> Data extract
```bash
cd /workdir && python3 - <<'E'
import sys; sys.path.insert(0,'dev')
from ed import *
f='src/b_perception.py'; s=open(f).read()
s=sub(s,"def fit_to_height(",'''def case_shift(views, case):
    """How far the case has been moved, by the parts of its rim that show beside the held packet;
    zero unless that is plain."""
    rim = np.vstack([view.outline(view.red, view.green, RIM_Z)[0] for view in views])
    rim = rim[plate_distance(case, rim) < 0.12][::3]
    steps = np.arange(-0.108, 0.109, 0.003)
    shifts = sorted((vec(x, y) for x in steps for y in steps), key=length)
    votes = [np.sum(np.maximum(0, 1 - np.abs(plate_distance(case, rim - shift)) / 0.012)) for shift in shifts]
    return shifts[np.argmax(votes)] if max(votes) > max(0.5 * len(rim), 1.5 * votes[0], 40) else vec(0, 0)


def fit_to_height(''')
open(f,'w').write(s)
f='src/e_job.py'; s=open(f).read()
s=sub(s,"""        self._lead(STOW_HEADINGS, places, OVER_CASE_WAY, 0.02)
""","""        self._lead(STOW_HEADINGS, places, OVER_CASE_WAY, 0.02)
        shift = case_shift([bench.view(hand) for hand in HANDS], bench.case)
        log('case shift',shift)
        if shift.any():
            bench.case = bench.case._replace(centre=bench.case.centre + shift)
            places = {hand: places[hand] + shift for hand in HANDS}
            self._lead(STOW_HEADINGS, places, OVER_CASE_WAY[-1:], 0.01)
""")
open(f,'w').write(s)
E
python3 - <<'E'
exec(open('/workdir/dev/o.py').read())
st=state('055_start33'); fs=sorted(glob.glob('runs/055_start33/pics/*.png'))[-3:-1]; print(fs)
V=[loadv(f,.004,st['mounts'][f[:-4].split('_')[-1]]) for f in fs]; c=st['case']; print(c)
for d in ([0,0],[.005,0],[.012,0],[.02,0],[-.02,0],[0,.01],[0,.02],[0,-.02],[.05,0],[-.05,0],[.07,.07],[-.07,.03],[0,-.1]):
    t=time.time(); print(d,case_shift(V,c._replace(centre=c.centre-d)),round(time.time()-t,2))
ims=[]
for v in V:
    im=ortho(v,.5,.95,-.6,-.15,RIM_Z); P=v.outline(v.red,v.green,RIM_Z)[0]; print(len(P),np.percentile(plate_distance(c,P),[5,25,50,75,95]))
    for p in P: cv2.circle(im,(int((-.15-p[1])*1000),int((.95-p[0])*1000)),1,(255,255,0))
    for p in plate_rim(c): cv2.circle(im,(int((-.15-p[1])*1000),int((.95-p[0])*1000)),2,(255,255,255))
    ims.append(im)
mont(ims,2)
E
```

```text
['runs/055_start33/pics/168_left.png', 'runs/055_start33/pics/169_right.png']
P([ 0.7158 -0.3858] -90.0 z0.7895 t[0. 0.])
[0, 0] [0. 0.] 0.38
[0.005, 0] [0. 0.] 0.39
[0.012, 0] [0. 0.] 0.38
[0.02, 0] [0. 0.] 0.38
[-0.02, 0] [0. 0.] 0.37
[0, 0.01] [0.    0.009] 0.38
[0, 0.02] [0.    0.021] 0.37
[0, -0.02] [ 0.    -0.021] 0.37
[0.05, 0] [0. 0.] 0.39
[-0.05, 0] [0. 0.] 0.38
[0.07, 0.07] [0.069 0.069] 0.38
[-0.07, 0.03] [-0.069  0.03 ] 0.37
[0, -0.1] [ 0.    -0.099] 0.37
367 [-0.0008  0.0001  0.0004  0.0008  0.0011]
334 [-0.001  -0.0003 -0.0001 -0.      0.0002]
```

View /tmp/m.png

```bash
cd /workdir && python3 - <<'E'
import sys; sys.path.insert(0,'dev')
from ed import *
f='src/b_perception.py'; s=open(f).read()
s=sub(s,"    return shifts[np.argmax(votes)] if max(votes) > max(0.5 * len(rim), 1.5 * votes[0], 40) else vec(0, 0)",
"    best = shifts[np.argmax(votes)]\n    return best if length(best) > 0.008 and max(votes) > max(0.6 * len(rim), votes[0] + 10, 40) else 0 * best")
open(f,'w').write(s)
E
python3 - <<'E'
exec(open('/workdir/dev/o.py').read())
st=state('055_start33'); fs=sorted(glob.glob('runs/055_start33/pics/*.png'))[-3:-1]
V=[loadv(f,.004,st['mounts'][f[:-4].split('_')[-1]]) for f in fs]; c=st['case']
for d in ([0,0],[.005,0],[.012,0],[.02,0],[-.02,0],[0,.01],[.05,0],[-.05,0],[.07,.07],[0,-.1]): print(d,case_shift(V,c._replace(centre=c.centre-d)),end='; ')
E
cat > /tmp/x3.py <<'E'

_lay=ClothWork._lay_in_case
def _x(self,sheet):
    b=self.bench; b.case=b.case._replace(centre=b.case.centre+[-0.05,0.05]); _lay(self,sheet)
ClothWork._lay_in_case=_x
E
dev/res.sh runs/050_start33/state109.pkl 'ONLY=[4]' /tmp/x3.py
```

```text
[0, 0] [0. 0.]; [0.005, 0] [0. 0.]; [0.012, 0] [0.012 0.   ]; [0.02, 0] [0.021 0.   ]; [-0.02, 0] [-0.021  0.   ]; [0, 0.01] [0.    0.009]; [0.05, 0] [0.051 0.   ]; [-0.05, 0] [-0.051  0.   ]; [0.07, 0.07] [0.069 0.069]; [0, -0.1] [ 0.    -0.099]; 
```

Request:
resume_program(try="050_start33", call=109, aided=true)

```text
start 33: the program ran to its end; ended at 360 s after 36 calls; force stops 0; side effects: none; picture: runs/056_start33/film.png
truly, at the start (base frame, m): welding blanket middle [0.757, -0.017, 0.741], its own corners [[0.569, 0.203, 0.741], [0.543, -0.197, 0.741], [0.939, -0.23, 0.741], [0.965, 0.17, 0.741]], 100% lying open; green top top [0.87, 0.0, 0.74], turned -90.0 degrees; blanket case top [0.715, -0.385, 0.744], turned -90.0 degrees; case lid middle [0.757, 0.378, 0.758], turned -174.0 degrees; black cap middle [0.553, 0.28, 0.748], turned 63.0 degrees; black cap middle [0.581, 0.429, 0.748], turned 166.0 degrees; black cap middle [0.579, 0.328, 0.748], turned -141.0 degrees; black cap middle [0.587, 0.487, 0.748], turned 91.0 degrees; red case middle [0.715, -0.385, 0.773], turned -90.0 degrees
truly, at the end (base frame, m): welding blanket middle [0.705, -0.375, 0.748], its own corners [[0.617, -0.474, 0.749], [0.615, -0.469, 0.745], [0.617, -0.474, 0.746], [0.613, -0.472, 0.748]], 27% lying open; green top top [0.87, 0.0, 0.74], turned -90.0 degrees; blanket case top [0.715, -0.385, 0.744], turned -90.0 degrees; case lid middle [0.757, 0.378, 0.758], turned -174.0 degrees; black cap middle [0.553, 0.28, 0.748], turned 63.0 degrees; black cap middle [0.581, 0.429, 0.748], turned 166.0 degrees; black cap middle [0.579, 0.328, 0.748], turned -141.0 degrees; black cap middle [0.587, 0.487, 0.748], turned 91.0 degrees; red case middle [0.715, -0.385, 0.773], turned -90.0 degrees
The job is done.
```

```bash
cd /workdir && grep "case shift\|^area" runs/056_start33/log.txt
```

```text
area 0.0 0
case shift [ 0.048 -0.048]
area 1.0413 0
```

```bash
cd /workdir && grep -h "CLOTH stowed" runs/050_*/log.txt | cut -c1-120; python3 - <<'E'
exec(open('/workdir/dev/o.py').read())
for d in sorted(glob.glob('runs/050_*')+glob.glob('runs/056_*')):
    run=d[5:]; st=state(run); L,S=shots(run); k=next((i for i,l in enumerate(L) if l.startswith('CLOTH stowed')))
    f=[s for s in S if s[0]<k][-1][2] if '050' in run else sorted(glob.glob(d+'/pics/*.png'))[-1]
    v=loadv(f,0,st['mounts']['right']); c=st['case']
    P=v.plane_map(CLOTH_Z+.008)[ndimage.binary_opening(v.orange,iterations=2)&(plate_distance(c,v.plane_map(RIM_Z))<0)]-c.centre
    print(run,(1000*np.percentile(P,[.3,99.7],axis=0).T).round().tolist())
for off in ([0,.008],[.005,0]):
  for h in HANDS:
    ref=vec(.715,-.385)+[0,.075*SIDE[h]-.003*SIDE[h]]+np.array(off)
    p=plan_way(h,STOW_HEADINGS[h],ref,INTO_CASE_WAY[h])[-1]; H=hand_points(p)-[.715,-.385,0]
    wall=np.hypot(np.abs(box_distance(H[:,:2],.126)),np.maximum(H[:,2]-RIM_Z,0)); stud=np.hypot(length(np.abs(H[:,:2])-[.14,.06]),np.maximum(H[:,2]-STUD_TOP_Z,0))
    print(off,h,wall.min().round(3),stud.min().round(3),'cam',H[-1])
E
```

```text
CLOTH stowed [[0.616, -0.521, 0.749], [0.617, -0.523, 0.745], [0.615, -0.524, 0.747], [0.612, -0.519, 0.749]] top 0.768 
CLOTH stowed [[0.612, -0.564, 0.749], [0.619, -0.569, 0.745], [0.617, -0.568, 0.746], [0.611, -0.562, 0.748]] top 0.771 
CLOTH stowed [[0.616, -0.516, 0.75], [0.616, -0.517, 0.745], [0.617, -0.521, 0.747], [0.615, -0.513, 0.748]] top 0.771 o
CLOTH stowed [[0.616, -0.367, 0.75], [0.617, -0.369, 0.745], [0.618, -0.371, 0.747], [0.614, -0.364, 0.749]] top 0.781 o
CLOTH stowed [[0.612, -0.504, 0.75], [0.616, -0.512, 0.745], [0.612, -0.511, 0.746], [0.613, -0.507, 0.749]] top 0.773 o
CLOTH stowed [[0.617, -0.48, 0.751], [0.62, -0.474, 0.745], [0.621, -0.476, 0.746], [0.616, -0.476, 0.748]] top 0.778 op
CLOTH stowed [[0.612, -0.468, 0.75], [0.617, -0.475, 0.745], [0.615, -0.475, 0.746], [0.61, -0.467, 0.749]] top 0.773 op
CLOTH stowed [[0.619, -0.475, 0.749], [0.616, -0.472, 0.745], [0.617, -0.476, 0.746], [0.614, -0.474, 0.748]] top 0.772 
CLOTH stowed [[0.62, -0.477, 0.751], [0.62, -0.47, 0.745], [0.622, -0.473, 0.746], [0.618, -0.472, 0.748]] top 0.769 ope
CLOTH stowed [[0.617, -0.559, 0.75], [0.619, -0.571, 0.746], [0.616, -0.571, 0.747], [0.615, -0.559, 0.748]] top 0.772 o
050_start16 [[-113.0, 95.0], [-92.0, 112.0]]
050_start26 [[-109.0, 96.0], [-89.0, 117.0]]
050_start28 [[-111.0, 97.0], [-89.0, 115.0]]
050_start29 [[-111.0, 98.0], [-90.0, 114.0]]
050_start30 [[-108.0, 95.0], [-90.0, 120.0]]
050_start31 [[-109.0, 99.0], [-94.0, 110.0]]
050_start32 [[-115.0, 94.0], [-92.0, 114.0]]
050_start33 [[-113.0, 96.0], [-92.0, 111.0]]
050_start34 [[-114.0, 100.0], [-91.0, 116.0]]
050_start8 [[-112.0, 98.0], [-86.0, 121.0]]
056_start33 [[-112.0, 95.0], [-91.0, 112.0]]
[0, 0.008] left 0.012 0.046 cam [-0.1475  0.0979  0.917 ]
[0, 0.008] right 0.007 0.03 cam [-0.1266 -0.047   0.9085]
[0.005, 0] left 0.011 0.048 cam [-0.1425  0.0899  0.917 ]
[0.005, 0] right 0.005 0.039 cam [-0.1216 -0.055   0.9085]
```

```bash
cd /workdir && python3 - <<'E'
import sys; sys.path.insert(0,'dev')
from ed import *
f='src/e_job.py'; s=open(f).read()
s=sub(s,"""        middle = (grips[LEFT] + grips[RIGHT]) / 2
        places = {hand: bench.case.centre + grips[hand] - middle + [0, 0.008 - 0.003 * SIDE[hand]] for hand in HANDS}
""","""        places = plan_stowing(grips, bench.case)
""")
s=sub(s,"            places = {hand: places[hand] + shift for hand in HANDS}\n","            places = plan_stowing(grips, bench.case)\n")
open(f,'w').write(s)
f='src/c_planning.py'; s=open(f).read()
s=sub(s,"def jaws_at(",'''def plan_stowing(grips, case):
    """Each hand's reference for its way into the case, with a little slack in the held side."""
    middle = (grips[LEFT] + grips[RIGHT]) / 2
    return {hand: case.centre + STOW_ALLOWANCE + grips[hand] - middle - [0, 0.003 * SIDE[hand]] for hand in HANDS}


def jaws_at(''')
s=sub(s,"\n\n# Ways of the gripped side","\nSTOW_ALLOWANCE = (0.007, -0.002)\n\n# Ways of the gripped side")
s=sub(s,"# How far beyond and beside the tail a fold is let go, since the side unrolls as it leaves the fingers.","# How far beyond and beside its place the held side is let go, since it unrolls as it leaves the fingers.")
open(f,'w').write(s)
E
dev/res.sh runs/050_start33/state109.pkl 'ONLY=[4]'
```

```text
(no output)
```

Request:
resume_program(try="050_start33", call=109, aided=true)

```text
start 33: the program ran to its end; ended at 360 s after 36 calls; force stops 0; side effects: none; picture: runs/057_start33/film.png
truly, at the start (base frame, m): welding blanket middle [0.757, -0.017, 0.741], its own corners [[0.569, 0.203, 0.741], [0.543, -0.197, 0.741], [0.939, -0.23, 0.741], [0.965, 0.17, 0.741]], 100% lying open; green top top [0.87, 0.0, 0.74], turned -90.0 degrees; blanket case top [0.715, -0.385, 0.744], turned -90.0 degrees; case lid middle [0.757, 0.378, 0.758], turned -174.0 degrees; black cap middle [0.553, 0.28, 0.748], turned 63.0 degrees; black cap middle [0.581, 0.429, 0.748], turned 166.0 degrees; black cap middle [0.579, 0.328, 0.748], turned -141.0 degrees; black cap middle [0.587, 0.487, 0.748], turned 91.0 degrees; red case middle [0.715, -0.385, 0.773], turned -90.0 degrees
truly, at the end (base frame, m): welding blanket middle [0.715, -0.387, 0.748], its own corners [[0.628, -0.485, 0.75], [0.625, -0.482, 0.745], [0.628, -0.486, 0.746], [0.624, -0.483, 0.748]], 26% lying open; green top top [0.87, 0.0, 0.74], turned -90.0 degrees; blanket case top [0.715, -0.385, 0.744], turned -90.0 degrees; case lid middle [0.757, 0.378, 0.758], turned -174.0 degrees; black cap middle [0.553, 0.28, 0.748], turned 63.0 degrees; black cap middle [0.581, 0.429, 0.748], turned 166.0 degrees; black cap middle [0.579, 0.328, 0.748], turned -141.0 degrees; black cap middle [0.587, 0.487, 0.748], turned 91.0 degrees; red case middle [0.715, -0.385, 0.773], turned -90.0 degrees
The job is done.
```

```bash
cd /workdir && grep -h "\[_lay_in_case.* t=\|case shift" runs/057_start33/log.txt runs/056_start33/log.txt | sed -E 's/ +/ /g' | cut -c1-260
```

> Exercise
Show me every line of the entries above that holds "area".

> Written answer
cd /workdir && grep "case shift\|^area" runs/056_start33/log.txt
area 0.0 0
area 1.0413 0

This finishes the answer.